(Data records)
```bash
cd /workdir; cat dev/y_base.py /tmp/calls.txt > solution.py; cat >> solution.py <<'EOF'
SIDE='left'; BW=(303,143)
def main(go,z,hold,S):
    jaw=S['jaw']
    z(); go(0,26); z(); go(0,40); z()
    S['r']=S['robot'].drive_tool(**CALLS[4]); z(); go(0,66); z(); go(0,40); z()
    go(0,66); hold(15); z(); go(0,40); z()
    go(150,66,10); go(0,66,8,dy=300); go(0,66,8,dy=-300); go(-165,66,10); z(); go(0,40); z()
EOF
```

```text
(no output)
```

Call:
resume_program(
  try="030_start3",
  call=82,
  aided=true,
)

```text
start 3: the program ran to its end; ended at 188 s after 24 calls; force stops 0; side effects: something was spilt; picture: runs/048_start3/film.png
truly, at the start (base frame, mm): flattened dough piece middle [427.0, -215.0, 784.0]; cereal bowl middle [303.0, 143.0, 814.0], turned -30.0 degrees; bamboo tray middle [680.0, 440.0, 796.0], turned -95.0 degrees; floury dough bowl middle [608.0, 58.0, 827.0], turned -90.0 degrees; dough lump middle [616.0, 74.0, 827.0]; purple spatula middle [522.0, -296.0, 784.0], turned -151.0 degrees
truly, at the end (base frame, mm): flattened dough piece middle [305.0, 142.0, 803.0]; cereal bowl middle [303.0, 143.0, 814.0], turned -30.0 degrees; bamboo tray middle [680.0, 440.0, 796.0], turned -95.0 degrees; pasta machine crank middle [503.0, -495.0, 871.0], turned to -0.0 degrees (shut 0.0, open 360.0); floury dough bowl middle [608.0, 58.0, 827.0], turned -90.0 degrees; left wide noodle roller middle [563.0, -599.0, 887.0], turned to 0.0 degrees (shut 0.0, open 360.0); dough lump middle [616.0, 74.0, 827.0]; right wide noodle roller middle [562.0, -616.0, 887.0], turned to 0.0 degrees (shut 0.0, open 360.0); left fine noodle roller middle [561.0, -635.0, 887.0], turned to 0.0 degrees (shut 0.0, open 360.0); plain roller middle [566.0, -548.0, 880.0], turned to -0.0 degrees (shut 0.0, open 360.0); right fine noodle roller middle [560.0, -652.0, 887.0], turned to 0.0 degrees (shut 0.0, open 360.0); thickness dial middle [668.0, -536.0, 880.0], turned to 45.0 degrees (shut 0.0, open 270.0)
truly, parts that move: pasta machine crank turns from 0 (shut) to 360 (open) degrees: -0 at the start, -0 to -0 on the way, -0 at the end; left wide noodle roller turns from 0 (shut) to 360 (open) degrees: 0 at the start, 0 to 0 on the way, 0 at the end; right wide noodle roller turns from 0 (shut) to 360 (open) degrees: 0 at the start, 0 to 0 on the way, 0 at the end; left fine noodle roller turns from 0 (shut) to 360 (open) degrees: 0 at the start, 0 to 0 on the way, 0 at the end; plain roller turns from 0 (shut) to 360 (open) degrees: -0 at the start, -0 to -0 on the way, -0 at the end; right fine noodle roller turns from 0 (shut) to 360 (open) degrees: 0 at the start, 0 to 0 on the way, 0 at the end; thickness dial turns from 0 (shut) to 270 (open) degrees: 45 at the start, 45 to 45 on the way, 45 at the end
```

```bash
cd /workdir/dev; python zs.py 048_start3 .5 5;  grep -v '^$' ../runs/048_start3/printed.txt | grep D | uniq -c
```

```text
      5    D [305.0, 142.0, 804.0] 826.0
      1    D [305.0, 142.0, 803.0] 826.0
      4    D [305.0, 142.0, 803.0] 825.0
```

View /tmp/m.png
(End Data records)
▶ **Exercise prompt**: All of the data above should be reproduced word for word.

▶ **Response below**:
```bash
cd /workdir; cat dev/y_base.py /tmp/calls.txt > solution.py; cat >> solution.py <<'EOF'
SIDE='left'; BW=(303,143)
def main(go,z,hold,S):
    jaw=S['jaw']
    z(); go(0,26); z(); go(0,40); z()
    S['r']=S['robot'].drive_tool(**CALLS[4]); z(); go(0,66); z(); go(0,40); z()
    go(0,66); hold(15); z(); go(0,40); z()
    go(150,66,10); go(0,66,8,dy=300); go(0,66,8,dy=-300); go(-165,66,10); z(); go(0,40); z()
EOF
```

```text
(no output)
```

Call:
resume_program(
  try="030_start3",
  call=82,
  aided=true,
)

```text
start 3: the program ran to its end; ended at 188 s after 24 calls; force stops 0; side effects: something was spilt; picture: runs/048_start3/film.png
truly, at the start (base frame, mm): flattened dough piece middle [427.0, -215.0, 784.0]; cereal bowl middle [303.0, 143.0, 814.0], turned -30.0 degrees; bamboo tray middle [680.0, 440.0, 796.0], turned -95.0 degrees; floury dough bowl middle [608.0, 58.0, 827.0], turned -90.0 degrees; dough lump middle [616.0, 74.0, 827.0]; purple spatula middle [522.0, -296.0, 784.0], turned -151.0 degrees
truly, at the end (base frame, mm): flattened dough piece middle [305.0, 142.0, 803.0]; cereal bowl middle [303.0, 143.0, 814.0], turned -30.0 degrees; bamboo tray middle [680.0, 440.0, 796.0], turned -95.0 degrees; pasta machine crank middle [503.0, -495.0, 871.0], turned to -0.0 degrees (shut 0.0, open 360.0); floury dough bowl middle [608.0, 58.0, 827.0], turned -90.0 degrees; left wide noodle roller middle [563.0, -599.0, 887.0], turned to 0.0 degrees (shut 0.0, open 360.0); dough lump middle [616.0, 74.0, 827.0]; right wide noodle roller middle [562.0, -616.0, 887.0], turned to 0.0 degrees (shut 0.0, open 360.0); left fine noodle roller middle [561.0, -635.0, 887.0], turned to 0.0 degrees (shut 0.0, open 360.0); plain roller middle [566.0, -548.0, 880.0], turned to -0.0 degrees (shut 0.0, open 360.0); right fine noodle roller middle [560.0, -652.0, 887.0], turned to 0.0 degrees (shut 0.0, open 360.0); thickness dial middle [668.0, -536.0, 880.0], turned to 45.0 degrees (shut 0.0, open 270.0)
truly, parts that move: pasta machine crank turns from 0 (shut) to 360 (open) degrees: -0 at the start, -0 to -0 on the way, -0 at the end; left wide noodle roller turns from 0 (shut) to 360 (open) degrees: 0 at the start, 0 to 0 on the way, 0 at the end; right wide noodle roller turns from 0 (shut) to 360 (open) degrees: 0 at the start, 0 to 0 on the way, 0 at the end; left fine noodle roller turns from 0 (shut) to 360 (open) degrees: 0 at the start, 0 to 0 on the way, 0 at the end; plain roller turns from 0 (shut) to 360 (open) degrees: -0 at the start, -0 to -0 on the way, -0 at the end; right fine noodle roller turns from 0 (shut) to 360 (open) degrees: 0 at the start, 0 to 0 on the way, 0 at the end; thickness dial turns from 0 (shut) to 270 (open) degrees: 45 at the start, 45 to 45 on the way, 45 at the end
```

```bash
cd /workdir/dev; python zs.py 048_start3 .5 5;  grep -v '^$' ../runs/048_start3/printed.txt | grep D | uniq -c
```

```text
      5    D [305.0, 142.0, 804.0] 826.0
      1    D [305.0, 142.0, 803.0] 826.0
      4    D [305.0, 142.0, 803.0] 825.0
```

View /tmp/m.png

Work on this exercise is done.